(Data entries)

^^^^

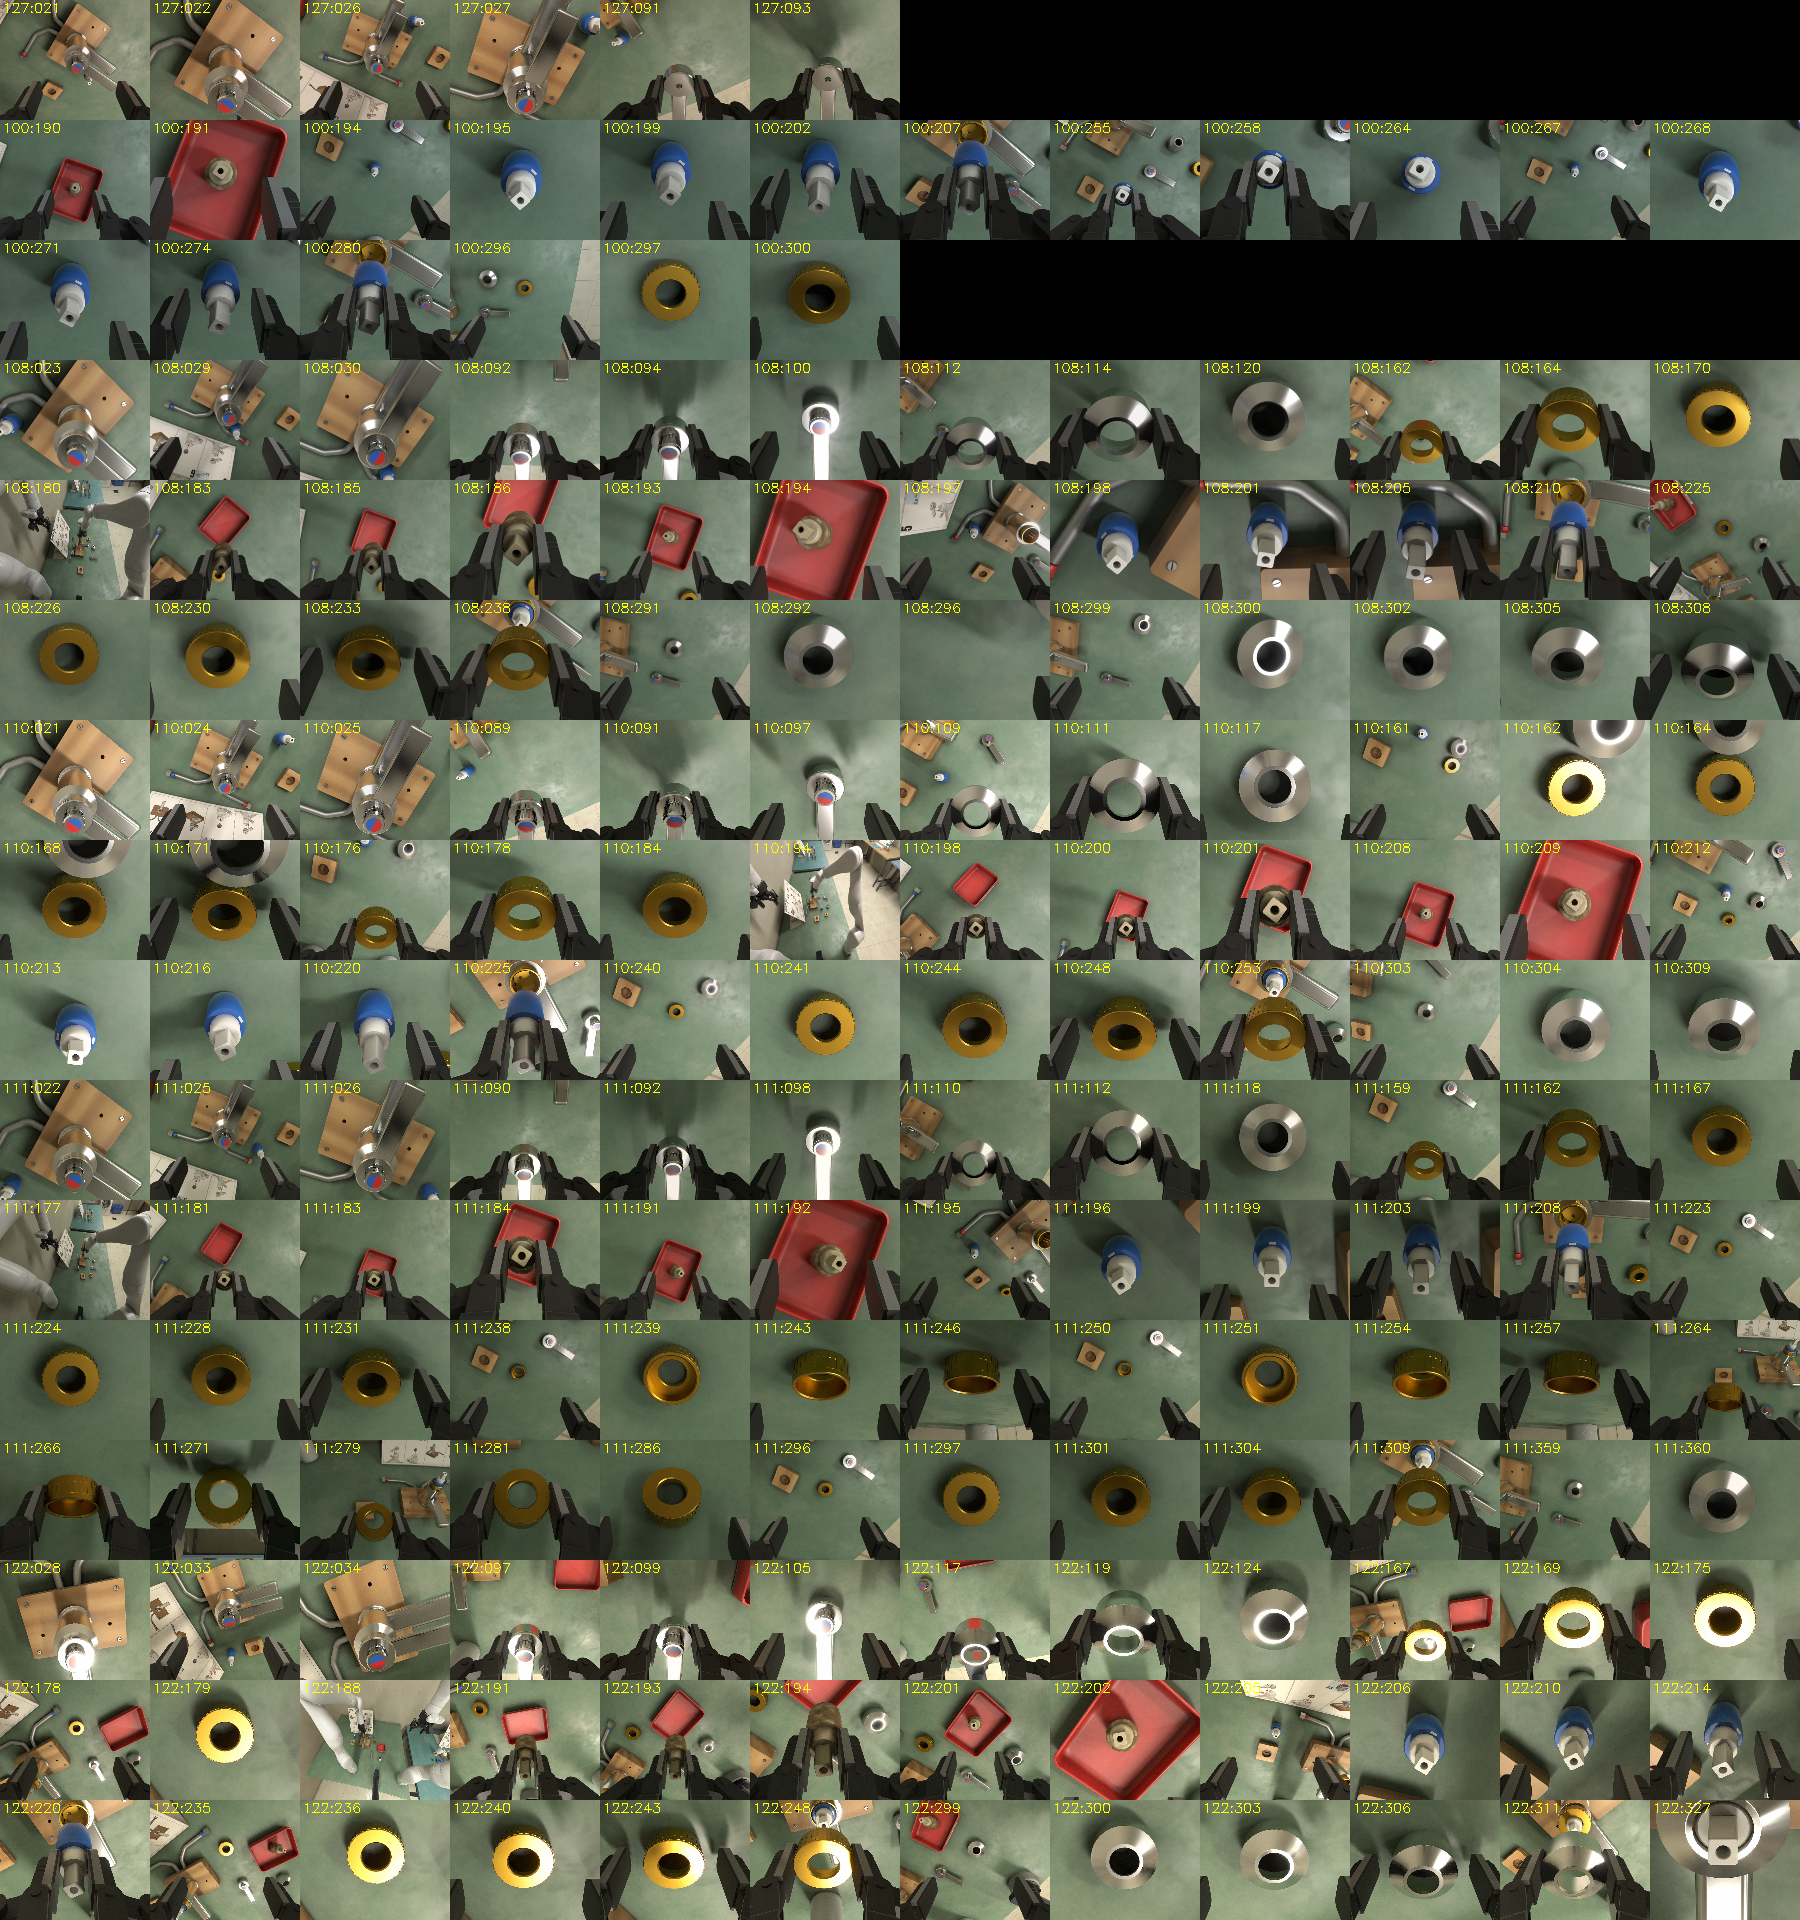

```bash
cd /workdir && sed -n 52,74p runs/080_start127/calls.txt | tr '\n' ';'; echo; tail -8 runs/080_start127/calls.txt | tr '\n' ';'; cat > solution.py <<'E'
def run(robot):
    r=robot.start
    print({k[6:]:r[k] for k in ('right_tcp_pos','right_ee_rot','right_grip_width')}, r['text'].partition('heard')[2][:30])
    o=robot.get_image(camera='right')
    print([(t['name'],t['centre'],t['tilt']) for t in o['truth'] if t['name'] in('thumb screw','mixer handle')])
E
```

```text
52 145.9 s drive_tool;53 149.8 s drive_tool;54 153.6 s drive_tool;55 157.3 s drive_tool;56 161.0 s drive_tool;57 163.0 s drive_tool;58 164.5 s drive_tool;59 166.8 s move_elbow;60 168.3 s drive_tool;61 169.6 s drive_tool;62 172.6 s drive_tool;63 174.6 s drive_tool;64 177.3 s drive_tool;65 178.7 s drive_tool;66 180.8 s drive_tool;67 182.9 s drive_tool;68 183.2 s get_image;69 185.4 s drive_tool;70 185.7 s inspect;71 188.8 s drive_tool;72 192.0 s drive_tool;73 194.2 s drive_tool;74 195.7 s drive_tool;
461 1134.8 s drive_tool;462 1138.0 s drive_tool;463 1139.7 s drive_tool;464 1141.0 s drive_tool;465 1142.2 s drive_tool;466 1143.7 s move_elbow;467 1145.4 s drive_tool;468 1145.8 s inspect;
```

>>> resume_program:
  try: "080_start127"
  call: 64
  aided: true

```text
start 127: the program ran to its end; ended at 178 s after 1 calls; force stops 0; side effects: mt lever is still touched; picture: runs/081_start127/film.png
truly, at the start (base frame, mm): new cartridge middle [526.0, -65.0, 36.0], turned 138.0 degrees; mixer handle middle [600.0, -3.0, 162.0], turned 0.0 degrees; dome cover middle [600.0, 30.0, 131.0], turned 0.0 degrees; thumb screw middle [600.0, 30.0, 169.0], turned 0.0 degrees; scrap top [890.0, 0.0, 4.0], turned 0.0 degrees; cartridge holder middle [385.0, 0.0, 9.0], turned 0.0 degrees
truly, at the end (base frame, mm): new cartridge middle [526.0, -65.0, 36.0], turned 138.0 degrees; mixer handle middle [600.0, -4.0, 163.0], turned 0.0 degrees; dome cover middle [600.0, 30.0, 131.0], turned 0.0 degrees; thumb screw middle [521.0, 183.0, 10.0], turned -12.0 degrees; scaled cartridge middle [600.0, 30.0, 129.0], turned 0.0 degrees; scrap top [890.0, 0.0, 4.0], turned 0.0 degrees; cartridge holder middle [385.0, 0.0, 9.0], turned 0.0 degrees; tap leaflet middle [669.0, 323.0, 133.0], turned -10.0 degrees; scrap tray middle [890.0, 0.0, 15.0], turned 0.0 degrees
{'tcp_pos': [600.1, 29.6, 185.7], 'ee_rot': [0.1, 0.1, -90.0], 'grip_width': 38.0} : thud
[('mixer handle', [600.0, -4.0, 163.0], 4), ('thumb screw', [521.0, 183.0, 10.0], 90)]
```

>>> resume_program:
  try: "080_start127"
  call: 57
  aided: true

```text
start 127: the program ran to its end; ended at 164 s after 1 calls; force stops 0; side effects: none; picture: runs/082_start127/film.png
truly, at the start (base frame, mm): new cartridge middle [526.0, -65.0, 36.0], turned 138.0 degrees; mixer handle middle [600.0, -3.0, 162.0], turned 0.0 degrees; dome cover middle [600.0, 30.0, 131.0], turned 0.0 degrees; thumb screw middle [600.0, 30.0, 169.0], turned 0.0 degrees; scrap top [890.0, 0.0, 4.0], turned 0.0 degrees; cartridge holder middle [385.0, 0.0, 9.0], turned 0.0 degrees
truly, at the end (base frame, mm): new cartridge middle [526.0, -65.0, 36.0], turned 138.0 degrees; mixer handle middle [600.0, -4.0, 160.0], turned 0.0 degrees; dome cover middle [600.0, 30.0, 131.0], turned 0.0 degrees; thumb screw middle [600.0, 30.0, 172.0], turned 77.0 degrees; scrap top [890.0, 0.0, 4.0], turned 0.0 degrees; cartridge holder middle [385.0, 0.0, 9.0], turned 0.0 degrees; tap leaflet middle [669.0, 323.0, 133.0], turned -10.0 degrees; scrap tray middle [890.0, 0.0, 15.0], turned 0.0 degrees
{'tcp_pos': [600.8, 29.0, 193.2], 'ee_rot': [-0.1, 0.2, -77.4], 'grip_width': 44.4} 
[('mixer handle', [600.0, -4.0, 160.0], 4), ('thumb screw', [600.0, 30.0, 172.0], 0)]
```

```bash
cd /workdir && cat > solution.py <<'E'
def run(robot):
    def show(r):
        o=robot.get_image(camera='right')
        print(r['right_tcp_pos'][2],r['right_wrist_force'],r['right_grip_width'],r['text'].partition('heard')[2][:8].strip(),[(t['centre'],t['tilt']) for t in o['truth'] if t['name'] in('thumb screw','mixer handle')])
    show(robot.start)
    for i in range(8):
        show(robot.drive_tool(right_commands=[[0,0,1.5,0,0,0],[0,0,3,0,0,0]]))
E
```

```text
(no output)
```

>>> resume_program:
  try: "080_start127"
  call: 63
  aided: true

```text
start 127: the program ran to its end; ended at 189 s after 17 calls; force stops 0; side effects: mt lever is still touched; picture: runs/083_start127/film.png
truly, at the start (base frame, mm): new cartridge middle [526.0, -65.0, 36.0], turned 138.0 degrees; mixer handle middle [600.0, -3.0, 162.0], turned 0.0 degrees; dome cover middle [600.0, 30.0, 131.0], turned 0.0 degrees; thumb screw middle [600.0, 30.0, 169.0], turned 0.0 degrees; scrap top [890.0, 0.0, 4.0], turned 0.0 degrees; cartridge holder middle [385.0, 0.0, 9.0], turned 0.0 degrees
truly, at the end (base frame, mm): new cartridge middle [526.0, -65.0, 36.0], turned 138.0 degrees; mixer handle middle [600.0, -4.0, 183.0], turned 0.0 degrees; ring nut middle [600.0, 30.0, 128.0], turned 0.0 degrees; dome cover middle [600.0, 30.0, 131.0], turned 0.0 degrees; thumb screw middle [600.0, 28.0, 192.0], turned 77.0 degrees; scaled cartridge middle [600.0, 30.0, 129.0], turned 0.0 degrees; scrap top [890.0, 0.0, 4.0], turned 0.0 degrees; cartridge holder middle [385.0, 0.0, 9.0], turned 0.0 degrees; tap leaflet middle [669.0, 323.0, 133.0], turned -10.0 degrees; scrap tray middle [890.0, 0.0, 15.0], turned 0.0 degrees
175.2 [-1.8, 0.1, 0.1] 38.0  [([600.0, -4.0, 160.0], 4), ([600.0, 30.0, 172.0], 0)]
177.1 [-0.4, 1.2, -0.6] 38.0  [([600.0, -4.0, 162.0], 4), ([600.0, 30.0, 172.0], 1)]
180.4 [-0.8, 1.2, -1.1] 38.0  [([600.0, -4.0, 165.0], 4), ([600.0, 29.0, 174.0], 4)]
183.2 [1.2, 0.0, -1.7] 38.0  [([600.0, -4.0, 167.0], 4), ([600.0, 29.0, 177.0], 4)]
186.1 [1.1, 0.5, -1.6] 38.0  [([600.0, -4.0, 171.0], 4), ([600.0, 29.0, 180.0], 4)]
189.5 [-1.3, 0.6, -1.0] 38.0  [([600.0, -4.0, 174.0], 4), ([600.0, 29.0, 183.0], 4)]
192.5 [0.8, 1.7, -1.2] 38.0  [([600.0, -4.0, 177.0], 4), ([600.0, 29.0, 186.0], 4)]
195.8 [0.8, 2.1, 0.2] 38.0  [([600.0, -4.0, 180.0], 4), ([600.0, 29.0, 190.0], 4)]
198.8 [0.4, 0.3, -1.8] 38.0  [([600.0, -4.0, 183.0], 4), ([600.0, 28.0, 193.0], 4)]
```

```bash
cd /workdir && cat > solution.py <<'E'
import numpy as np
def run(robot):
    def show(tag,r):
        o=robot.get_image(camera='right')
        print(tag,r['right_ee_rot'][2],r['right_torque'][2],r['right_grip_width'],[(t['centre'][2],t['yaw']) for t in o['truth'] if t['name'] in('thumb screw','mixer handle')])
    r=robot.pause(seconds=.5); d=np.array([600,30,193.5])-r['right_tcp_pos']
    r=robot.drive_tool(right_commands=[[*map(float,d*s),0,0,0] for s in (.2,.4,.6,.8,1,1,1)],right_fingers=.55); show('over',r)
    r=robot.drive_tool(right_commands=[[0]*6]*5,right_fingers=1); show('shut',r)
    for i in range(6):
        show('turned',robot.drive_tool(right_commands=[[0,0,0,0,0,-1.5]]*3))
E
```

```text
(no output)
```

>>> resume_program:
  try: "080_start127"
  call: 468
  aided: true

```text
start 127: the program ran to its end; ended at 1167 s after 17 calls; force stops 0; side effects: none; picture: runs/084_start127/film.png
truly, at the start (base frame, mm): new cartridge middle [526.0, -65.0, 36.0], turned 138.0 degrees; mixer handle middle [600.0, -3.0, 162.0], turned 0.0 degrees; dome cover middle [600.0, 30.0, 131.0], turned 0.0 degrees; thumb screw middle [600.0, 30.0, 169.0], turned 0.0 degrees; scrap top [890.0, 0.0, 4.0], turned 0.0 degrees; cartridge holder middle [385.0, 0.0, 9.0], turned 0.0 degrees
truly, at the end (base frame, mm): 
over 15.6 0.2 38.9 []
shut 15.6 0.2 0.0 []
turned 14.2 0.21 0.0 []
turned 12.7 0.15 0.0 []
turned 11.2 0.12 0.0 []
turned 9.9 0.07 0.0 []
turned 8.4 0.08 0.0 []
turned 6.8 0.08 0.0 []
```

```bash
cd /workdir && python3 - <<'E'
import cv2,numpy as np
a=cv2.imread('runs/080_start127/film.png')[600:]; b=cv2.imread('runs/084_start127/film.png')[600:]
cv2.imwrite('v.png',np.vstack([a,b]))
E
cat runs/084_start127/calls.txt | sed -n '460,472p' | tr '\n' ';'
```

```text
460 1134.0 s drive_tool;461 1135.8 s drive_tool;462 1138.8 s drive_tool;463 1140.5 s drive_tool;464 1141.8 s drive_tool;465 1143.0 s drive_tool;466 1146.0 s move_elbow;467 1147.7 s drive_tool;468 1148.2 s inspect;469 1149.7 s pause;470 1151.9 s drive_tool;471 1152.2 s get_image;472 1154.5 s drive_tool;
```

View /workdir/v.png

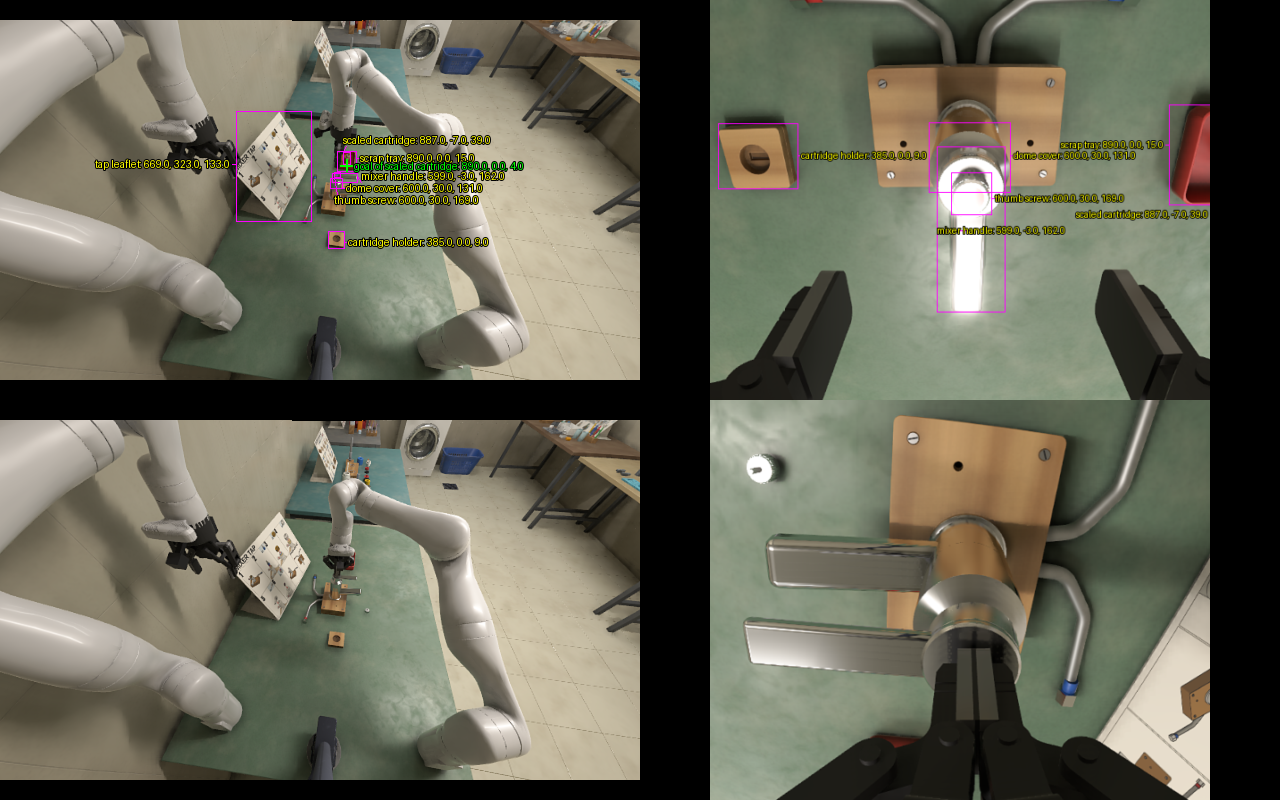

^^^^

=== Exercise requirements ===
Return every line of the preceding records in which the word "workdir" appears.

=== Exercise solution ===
cd /workdir && sed -n 52,74p runs/080_start127/calls.txt | tr '\n' ';'; echo; tail -8 runs/080_start127/calls.txt | tr '\n' ';'; cat > solution.py <<'E'
cd /workdir && cat > solution.py <<'E'
cd /workdir && cat > solution.py <<'E'
cd /workdir && python3 - <<'E'
View /workdir/v.png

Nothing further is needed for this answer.